One thing is certain: Future Civil War Union General Abner Doubleday did not invent baseball in Cooperstown, N.Y., in 1839—a myth not only accepted but also promoted by Major League Baseball for many years. Truth is, no one “invented” baseball. Europeans were playing stick-and-ball games centuries before there was a United States, and those games came across the Atlantic with immigrants. In the 1820s and 1830s folks in Philadelphia, New York and New England were playing several variations of “base ball” (originally spelled as two words). In 1845 Alexander Joy Cartwright Jr. was among the organizers of the Knickerbocker Base Ball Club, which played first in Manhattan and then across the Hudson River at the Elysian Fields, outside Hoboken, N.J. Cartwright and associates published a set of rules and regulations that became the foundation of modern baseball.

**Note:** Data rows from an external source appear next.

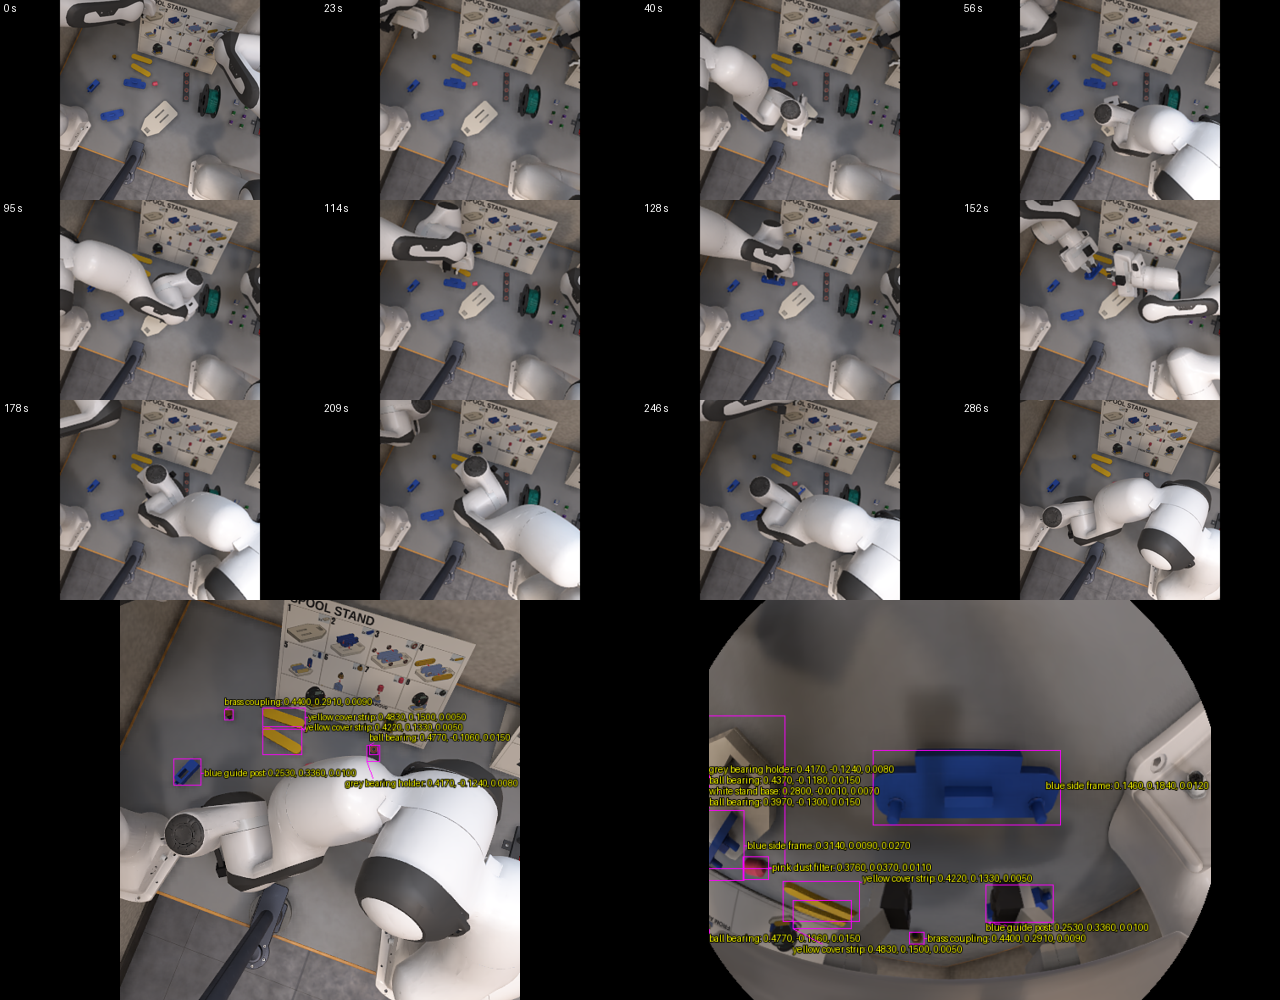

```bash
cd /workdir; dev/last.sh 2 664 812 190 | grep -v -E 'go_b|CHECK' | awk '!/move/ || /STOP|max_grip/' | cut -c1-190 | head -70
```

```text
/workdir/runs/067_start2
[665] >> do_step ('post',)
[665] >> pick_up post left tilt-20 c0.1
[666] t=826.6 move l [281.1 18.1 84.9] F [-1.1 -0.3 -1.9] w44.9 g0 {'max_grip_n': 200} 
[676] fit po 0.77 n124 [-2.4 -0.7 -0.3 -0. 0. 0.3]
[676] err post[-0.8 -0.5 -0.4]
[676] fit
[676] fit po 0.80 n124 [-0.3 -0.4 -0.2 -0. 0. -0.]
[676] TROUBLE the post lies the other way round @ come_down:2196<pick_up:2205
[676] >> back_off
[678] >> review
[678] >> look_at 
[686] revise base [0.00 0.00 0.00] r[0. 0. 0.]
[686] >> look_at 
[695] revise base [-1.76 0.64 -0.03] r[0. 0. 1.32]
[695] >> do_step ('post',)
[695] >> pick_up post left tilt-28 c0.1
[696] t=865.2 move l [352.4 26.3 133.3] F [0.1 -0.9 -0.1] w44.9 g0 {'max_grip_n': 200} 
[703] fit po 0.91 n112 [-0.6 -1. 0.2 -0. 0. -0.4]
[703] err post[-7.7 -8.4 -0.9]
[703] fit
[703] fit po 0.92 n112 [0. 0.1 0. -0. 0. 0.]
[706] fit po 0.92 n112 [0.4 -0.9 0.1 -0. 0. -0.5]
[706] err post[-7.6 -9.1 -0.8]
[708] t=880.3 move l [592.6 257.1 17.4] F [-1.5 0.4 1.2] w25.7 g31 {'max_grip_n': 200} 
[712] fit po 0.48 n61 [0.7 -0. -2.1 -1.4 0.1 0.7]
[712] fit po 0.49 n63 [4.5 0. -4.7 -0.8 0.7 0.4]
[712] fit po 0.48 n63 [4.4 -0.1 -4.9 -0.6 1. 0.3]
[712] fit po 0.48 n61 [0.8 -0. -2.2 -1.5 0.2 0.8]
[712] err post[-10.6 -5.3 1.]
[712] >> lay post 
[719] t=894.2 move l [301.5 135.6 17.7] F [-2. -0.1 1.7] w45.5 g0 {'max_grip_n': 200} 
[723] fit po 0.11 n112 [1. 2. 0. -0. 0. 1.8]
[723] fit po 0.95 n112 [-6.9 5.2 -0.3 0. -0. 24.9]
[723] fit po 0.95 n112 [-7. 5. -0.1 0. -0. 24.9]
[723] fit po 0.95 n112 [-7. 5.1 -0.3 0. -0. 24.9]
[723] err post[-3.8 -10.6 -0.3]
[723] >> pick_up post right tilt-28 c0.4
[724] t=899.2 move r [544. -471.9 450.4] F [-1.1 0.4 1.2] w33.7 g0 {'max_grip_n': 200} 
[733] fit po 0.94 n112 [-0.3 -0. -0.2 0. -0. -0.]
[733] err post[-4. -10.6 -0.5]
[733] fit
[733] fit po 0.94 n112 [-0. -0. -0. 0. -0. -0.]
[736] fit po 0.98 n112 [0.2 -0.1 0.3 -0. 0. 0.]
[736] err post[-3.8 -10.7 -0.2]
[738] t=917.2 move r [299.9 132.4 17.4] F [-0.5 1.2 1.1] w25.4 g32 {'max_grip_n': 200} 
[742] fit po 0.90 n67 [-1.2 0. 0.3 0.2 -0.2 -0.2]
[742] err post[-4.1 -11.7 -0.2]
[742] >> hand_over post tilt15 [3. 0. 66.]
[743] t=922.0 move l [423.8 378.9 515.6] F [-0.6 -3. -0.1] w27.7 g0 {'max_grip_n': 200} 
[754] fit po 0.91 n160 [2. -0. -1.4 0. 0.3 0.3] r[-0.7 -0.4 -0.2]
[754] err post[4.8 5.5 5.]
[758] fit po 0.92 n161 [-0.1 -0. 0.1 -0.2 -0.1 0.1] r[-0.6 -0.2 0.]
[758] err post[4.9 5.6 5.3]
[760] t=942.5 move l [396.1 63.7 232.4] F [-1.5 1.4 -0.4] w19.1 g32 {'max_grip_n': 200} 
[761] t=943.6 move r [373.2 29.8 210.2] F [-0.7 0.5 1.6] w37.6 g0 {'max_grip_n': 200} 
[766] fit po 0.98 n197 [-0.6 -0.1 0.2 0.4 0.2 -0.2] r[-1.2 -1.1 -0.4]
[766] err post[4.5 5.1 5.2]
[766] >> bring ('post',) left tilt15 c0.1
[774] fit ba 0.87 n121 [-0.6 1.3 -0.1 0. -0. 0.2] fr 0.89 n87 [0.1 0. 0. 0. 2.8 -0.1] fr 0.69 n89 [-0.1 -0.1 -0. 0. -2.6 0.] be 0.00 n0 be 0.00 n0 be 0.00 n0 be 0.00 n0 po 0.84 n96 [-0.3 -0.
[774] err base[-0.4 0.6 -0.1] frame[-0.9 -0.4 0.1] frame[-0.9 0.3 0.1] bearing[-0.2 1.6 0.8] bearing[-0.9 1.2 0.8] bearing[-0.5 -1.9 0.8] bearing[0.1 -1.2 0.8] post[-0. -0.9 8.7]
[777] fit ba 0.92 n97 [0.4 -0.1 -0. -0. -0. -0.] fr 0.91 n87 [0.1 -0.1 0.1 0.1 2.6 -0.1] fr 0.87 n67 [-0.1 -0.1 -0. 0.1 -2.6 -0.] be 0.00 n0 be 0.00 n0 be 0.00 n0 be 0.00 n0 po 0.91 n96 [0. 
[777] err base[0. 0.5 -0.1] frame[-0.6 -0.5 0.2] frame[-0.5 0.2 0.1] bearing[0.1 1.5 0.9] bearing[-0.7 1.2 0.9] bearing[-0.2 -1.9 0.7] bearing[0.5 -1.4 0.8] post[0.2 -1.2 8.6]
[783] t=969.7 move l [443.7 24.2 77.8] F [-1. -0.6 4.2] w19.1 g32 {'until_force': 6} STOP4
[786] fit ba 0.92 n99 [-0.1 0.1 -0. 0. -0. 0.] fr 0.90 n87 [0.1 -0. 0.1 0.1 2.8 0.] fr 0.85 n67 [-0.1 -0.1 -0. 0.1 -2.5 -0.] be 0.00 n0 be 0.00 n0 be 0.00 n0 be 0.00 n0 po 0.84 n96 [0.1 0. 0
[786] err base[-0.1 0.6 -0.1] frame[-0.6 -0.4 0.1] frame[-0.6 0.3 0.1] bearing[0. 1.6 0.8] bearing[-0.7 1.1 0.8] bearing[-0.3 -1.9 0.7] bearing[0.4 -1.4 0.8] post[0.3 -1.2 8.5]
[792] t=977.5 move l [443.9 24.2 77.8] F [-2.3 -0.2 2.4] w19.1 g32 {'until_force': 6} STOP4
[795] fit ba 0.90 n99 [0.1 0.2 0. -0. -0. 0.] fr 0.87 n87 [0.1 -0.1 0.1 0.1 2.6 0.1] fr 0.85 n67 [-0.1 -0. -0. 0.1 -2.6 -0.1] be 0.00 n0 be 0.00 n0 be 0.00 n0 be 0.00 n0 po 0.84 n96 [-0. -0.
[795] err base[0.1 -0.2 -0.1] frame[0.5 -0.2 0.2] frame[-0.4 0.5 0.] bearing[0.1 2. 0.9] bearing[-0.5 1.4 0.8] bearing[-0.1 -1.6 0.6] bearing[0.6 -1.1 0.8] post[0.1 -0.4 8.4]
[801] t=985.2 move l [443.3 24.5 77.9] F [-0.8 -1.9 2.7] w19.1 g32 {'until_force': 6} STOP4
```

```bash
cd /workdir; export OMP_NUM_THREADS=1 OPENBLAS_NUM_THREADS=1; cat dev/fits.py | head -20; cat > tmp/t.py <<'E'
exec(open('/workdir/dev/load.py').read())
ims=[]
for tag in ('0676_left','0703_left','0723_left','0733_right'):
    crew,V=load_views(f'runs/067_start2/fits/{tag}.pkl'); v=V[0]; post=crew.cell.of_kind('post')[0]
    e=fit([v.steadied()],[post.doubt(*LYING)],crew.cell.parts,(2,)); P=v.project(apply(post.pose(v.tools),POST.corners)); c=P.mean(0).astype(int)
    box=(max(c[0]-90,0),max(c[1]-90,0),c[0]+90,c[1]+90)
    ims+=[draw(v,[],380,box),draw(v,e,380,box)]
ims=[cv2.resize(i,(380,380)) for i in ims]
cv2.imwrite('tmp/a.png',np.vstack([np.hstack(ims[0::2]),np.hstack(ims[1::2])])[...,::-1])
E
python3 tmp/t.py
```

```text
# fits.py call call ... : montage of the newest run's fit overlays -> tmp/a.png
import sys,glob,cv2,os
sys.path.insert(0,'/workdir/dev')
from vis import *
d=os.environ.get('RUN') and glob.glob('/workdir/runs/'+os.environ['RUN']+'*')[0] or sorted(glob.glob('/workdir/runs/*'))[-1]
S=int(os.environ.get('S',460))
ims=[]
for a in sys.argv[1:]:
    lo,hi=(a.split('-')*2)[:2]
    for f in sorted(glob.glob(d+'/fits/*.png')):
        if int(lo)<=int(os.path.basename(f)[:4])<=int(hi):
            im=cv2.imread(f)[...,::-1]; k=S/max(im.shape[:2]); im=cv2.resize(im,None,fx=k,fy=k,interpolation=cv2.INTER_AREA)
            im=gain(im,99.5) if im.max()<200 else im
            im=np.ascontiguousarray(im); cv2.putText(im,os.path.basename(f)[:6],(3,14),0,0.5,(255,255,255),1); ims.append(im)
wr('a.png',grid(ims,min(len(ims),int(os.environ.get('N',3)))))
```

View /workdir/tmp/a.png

Cartwright, who had worked as a bank clerk, bookseller and volunteer fireman in New York City, left there in March 1849 to join the California Gold Rush and reportedly brought those rules, as well as balls and bats, on his journey across the untamed frontier. Along the way, according to his transcontinental diary, he taught the Knickerbocker brand of baseball to fellow 49ers, soldiers, saloonkeepers and even a few Indians. Thanks to the research of Monica Nucciarone, author of the groundbreaking 2009 book Alexander Cartwright: The Life Behind the Baseball Legend, we now know that it was practically a Doubleday-sized myth. Cartwright did not mention baseball in his original 1849 diary. It seems in the 20th century a grandson produced a typescript of the diary in which he introduced baseball references to help his ancestor land a spot in the Baseball Hall of Fame (which indeed happened in 1939). Nucciarone also found little evidence that Cartwright played baseball in his short time in San Francisco or instituted the playing the game in Hawaii after sailing to Honolulu in August 1849.

In the 1850s baseball remained primarily an Eastern pastime, though in Minnesota Territory in 1857 (the year before statehood) an organized ball club formed in Nininger City (now a ghost town in Dakota County). By the end of the decade baseball was said to be the most popular team sport in New Orleans. On February 22, 1860, two San Francisco squads, the Eagles and the Red Rovers, played the first recorded baseball game in that city. Texas has long been a hotbed for football, but teams were playing baseball in Galveston and other Lone Star locations prior to the Civil War. In 1861 sports enthusiasts formed the Houston Base Ball Club and began promoting the game locally, much as Cartwright had done back in New York.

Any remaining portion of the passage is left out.